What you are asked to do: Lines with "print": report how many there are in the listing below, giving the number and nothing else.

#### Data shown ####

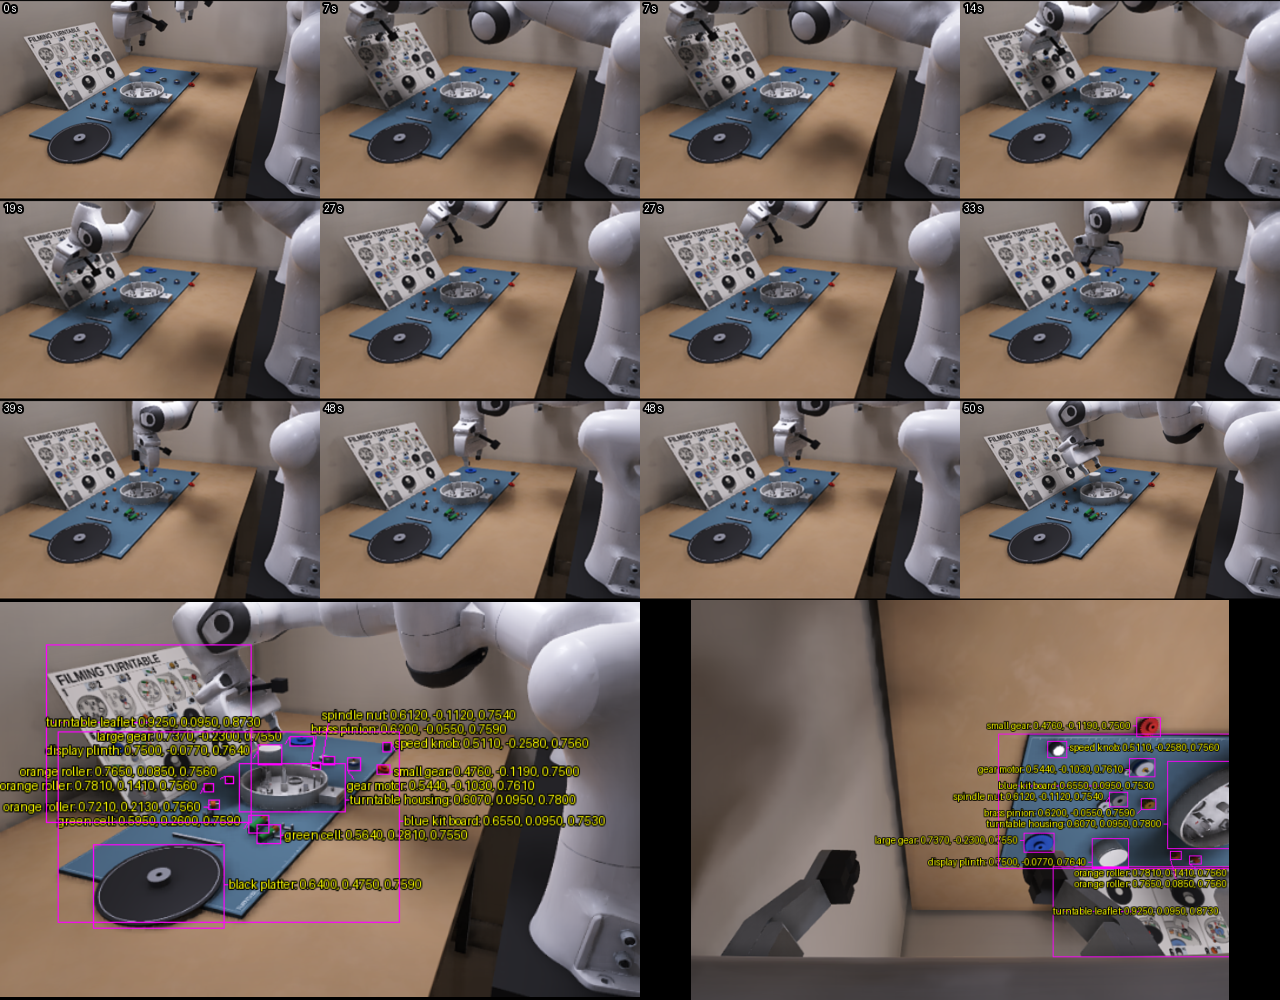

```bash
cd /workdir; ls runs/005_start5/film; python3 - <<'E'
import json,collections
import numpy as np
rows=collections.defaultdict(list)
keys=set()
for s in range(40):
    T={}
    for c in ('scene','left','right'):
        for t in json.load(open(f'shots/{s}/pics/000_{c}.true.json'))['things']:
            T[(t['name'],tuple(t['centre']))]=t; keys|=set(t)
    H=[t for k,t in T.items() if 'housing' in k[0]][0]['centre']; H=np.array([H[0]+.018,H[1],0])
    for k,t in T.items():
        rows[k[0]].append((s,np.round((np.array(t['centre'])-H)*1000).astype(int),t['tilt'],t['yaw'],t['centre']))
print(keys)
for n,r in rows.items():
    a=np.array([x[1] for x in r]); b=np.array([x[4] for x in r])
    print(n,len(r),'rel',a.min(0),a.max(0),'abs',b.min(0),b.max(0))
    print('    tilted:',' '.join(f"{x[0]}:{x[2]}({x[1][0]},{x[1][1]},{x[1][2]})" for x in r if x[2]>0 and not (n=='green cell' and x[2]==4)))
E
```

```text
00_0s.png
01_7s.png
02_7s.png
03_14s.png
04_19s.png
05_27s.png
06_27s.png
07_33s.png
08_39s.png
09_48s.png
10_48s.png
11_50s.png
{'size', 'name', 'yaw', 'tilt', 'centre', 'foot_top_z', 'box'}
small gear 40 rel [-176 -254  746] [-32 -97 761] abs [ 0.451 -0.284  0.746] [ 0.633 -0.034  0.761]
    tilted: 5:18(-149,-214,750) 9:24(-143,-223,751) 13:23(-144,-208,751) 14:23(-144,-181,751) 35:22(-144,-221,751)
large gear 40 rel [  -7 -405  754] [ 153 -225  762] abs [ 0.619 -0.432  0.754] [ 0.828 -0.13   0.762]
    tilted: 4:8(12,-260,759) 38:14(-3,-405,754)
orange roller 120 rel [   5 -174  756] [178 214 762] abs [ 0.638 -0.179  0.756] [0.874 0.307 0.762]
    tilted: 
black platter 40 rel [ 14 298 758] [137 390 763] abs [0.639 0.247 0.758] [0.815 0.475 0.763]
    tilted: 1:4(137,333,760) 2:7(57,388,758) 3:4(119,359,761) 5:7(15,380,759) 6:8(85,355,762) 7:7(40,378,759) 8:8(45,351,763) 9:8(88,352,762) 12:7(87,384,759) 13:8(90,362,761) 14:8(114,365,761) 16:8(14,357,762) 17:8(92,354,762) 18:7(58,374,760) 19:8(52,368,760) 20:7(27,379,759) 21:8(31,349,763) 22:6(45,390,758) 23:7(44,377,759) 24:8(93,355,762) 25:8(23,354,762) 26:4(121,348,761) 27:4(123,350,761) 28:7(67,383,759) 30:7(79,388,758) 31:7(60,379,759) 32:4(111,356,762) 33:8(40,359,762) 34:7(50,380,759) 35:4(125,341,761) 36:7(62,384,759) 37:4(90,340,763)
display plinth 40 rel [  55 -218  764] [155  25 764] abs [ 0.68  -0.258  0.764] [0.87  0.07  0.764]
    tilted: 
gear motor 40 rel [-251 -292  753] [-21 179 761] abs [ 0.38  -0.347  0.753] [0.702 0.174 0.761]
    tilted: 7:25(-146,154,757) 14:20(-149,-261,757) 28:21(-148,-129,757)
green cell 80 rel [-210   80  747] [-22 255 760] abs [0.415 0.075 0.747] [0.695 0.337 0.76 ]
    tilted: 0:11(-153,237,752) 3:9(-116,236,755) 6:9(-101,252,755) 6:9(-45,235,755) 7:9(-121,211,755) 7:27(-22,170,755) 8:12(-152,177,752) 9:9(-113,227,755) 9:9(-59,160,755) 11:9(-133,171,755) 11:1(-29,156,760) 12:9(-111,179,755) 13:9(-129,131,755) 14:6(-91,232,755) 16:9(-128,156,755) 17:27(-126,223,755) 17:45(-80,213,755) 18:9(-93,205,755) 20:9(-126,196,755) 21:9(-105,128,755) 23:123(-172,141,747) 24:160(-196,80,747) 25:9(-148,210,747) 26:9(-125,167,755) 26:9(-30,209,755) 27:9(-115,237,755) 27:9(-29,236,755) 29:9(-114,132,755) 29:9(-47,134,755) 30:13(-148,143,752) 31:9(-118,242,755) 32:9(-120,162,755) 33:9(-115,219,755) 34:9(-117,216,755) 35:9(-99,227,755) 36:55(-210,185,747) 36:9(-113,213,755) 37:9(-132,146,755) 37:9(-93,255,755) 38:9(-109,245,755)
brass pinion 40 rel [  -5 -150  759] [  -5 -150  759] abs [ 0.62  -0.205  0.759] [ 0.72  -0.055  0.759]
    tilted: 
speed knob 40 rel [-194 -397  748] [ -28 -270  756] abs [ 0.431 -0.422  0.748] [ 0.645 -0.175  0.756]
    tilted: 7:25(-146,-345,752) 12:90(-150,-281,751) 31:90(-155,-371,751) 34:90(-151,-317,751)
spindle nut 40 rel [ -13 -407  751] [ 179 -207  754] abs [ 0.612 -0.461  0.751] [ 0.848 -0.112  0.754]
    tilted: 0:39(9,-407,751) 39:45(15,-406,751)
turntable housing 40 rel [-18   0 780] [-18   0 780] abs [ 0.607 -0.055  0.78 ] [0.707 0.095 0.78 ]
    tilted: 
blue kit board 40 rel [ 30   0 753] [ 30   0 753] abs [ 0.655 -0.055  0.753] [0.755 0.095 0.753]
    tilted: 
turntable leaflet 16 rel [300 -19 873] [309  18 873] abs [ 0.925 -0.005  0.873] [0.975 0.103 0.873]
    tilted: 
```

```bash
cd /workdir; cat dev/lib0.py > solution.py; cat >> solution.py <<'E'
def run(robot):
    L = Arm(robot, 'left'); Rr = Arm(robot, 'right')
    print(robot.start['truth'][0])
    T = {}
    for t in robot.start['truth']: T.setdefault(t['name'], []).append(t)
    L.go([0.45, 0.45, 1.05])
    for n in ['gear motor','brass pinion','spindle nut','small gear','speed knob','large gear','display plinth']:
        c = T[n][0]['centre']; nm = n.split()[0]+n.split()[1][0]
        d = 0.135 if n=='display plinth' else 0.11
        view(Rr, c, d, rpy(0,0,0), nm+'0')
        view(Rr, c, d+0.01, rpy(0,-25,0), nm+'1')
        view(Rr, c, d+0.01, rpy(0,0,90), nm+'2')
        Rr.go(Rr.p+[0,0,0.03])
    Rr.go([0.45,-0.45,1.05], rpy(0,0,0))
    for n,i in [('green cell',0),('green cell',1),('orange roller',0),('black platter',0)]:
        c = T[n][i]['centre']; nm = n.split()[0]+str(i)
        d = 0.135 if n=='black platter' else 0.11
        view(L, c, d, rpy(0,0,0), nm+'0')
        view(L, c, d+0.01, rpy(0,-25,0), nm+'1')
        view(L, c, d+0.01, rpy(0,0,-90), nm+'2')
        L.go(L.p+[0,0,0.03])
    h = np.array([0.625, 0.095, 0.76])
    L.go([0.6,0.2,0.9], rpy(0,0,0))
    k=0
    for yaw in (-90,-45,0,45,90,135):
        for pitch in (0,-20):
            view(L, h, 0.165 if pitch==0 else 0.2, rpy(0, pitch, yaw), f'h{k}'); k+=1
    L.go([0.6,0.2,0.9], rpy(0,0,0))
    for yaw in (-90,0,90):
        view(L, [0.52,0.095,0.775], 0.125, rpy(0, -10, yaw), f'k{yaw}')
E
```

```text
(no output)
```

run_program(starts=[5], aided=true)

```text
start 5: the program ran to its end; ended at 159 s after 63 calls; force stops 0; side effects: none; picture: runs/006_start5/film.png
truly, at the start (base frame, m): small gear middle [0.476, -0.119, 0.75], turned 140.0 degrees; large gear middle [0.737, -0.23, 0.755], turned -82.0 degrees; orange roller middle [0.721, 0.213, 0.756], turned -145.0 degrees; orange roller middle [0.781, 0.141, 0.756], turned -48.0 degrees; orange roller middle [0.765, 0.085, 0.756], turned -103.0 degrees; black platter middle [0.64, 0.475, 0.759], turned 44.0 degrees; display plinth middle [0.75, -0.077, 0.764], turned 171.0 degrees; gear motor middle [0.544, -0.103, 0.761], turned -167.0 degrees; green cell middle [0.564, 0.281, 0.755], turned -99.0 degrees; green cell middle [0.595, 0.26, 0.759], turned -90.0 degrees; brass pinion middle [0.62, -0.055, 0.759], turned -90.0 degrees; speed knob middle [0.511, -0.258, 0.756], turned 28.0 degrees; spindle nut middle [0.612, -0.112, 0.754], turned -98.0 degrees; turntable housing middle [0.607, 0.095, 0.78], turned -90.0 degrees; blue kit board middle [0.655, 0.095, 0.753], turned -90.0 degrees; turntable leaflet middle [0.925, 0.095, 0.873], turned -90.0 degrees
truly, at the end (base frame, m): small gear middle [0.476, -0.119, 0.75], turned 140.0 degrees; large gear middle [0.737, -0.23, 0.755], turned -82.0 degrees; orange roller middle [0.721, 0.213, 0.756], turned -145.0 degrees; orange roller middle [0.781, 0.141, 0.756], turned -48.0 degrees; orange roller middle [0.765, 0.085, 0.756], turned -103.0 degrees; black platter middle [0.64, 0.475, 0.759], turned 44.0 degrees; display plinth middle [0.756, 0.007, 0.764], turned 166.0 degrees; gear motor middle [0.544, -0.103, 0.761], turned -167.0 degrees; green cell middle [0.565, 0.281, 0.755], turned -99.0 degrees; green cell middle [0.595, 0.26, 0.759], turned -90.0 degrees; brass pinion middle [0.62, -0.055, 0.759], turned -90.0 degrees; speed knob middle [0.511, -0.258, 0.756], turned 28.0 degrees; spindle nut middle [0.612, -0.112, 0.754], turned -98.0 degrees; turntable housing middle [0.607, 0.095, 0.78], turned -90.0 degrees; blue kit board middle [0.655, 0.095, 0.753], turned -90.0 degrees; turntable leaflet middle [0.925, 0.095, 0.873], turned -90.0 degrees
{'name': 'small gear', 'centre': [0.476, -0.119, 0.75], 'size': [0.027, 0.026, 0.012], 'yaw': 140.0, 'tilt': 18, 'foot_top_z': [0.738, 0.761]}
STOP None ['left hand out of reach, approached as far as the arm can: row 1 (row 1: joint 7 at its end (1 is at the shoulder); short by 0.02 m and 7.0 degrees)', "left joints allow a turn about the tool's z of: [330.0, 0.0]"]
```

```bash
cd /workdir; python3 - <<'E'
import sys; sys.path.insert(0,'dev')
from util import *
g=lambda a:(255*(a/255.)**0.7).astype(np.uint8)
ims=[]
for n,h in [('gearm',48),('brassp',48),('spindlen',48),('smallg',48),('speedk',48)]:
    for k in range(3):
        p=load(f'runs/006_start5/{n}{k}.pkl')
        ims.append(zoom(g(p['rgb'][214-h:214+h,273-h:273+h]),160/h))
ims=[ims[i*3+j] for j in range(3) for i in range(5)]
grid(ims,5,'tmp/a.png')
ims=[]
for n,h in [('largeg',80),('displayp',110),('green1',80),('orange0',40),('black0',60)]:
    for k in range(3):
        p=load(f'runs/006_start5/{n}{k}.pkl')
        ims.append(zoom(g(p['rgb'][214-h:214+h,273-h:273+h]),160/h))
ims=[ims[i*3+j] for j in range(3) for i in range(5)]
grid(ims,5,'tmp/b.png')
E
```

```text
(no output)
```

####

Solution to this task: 4